There’s also MusicLM, an in-process product from a Google research team that the company says can generate “high-fidelity music from text descriptions.” These can be simple — “a calming violin melody backed by a distorted guitar riff” — or relatively complex — “Slow tempo, bass-and-drums-led reggae song. Sustained electric guitar. High-pitched bongos with ringing tones. Vocals are relaxed with a laid-back feel, very expressive.” The music is aggressively nondescript, but most of it could fit in perfectly well at a party without making too much of a scene.

But as close as some of the sounds come to musical ideas I’d willingly listen to, nothing I’ve heard from the robots approaches anything resembling a bop.

“The more you make something synthetic, the more it tries to resemble something real, the more uncomfortable it feels,” Machover says of the “uncanny valley” vibe generated by this robotroid music. “The closer it is to human, the more I can tell the difference and the more I’m like, ‘Yuck!’ It really bothers me.”

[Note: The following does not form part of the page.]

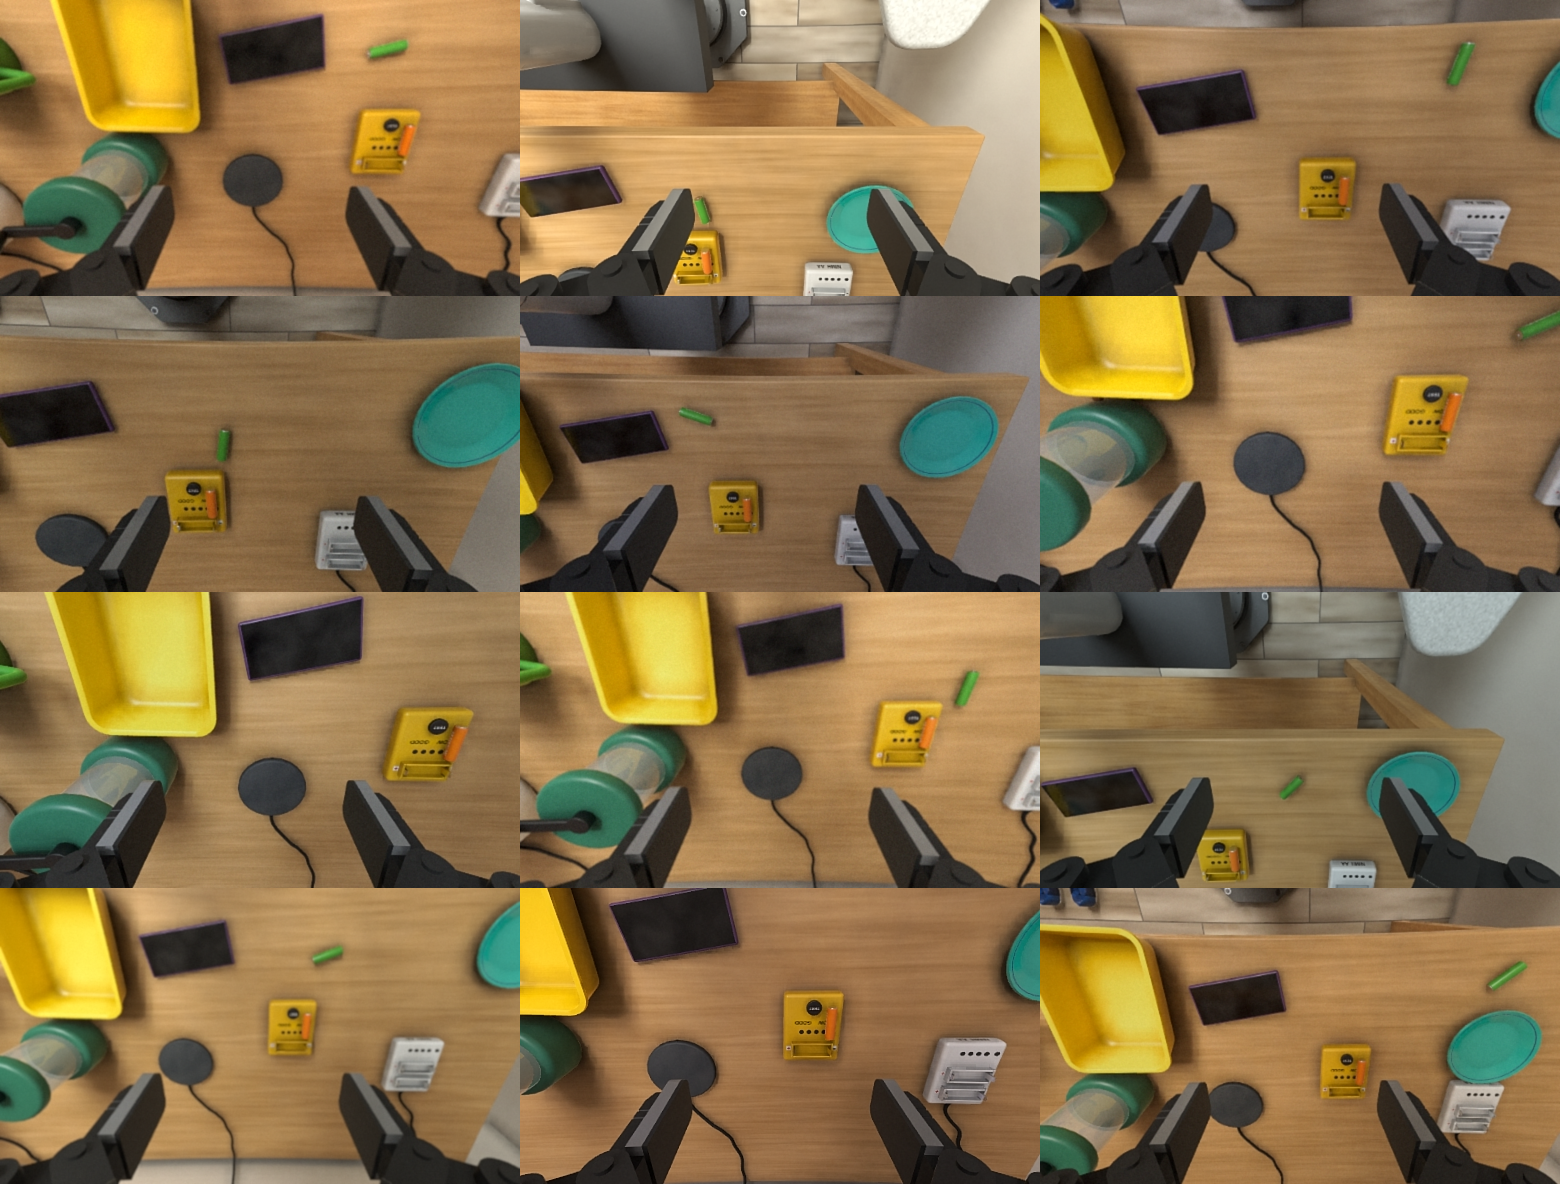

Perhaps this is why the music I’ve heard from AI generators leaves me feeling so cold and creeped out. The absence of a human hand — made glaring and discomforting through the tiniest lapses of approximated intuition — can render the listening experience a valueless exchange, the music a bunk currency.

When we know there’s a person on the other side of a song, phrase or gesture, there remains the sense of a connection, an understanding capable of collapsing time and distance — even if that person has been dead for centuries, even if that phrase exists only as a scratch on paper or wax.

But there’s no message in AI’s proverbial bottle. AI has no artistic intention, no creative spirit, nothing to get off the chest it doesn’t have. Any emotional response you might have is 100 percent projection, and it doesn’t feel great. For the moment, AI remains a model refining itself, not an artist reaching out to you. Its goal is optimal performance, not ecstatic release.

“Pieces of music aren’t just pieces of sound,” Machover says. “They’re because some human being thought something was important to communicate and express.”

On the other hand — and to hack a phrase from Aretha Franklin — systems are doing it for themselves.

Tod Machover’s “Overstory Overture” premieres March 7 at Alice Tully Hall, 1941 Broadway, New York. lincolncenter.org.